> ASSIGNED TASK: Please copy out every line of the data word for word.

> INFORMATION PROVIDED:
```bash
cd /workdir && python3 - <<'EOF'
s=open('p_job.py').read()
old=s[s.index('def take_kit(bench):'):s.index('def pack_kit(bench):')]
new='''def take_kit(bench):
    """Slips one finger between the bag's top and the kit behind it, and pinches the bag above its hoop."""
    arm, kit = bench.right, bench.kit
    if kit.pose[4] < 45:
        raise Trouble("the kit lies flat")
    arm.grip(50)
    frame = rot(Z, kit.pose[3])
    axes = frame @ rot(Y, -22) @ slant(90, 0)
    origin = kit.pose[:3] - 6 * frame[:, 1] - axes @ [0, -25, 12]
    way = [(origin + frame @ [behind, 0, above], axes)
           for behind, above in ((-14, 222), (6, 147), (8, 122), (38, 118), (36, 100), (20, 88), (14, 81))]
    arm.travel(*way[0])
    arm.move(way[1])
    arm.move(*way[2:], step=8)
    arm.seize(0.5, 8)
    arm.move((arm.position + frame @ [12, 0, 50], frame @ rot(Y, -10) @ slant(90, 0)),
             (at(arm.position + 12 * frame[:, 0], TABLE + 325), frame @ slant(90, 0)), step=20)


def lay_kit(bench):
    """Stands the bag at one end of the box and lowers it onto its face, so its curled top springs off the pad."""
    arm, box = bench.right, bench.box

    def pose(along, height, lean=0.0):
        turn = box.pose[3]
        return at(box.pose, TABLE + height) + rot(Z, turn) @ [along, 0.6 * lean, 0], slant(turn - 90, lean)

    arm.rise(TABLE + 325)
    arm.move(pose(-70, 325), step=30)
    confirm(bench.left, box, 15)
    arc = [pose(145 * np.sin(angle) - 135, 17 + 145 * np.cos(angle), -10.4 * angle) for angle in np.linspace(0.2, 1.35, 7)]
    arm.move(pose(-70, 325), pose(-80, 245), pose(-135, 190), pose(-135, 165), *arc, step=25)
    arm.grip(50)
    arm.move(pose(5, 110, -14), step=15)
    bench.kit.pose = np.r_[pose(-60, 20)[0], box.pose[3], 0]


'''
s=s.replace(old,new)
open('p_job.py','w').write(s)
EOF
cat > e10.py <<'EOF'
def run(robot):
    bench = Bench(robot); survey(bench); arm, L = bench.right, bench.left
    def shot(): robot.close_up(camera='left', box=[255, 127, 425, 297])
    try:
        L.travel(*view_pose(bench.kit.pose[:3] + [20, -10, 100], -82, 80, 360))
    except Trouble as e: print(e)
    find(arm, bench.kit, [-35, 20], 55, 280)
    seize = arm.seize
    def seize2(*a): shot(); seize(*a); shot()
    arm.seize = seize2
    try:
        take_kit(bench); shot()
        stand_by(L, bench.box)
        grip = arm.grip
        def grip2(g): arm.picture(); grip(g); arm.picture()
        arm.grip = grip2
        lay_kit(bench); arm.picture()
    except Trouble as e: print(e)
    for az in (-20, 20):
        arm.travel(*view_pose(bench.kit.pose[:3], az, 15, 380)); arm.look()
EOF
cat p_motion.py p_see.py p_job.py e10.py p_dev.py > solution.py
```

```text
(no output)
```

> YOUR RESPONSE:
```bash
cd /workdir && python3 - <<'EOF'
s=open('p_job.py').read()
old=s[s.index('def take_kit(bench):'):s.index('def pack_kit(bench):')]
new='''def take_kit(bench):
    """Slips one finger between the bag's top and the kit behind it, and pinches the bag above its hoop."""
    arm, kit = bench.right, bench.kit
    if kit.pose[4] < 45:
        raise Trouble("the kit lies flat")
    arm.grip(50)
    frame = rot(Z, kit.pose[3])
    axes = frame @ rot(Y, -22) @ slant(90, 0)
    origin = kit.pose[:3] - 6 * frame[:, 1] - axes @ [0, -25, 12]
    way = [(origin + frame @ [behind, 0, above], axes)
           for behind, above in ((-14, 222), (6, 147), (8, 122), (38, 118), (36, 100), (20, 88), (14, 81))]
    arm.travel(*way[0])
    arm.move(way[1])
    arm.move(*way[2:], step=8)
    arm.seize(0.5, 8)
    arm.move((arm.position + frame @ [12, 0, 50], frame @ rot(Y, -10) @ slant(90, 0)),
             (at(arm.position + 12 * frame[:, 0], TABLE + 325), frame @ slant(90, 0)), step=20)


def lay_kit(bench):
    """Stands the bag at one end of the box and lowers it onto its face, so its curled top springs off the pad."""
    arm, box = bench.right, bench.box

    def pose(along, height, lean=0.0):
        turn = box.pose[3]
        return at(box.pose, TABLE + height) + rot(Z, turn) @ [along, 0.6 * lean, 0], slant(turn - 90, lean)

    arm.rise(TABLE + 325)
    arm.move(pose(-70, 325), step=30)
    confirm(bench.left, box, 15)
    arc = [pose(145 * np.sin(angle) - 135, 17 + 145 * np.cos(angle), -10.4 * angle) for angle in np.linspace(0.2, 1.35, 7)]
    arm.move(pose(-70, 325), pose(-80, 245), pose(-135, 190), pose(-135, 165), *arc, step=25)
    arm.grip(50)
    arm.move(pose(5, 110, -14), step=15)
    bench.kit.pose = np.r_[pose(-60, 20)[0], box.pose[3], 0]


'''
s=s.replace(old,new)
open('p_job.py','w').write(s)
EOF
cat > e10.py <<'EOF'
def run(robot):
    bench = Bench(robot); survey(bench); arm, L = bench.right, bench.left
    def shot(): robot.close_up(camera='left', box=[255, 127, 425, 297])
    try:
        L.travel(*view_pose(bench.kit.pose[:3] + [20, -10, 100], -82, 80, 360))
    except Trouble as e: print(e)
    find(arm, bench.kit, [-35, 20], 55, 280)
    seize = arm.seize
    def seize2(*a): shot(); seize(*a); shot()
    arm.seize = seize2
    try:
        take_kit(bench); shot()
        stand_by(L, bench.box)
        grip = arm.grip
        def grip2(g): arm.picture(); grip(g); arm.picture()
        arm.grip = grip2
        lay_kit(bench); arm.picture()
    except Trouble as e: print(e)
    for az in (-20, 20):
        arm.travel(*view_pose(bench.kit.pose[:3], az, 15, 380)); arm.look()
EOF
cat p_motion.py p_see.py p_job.py e10.py p_dev.py > solution.py
```

```text
(no output)
```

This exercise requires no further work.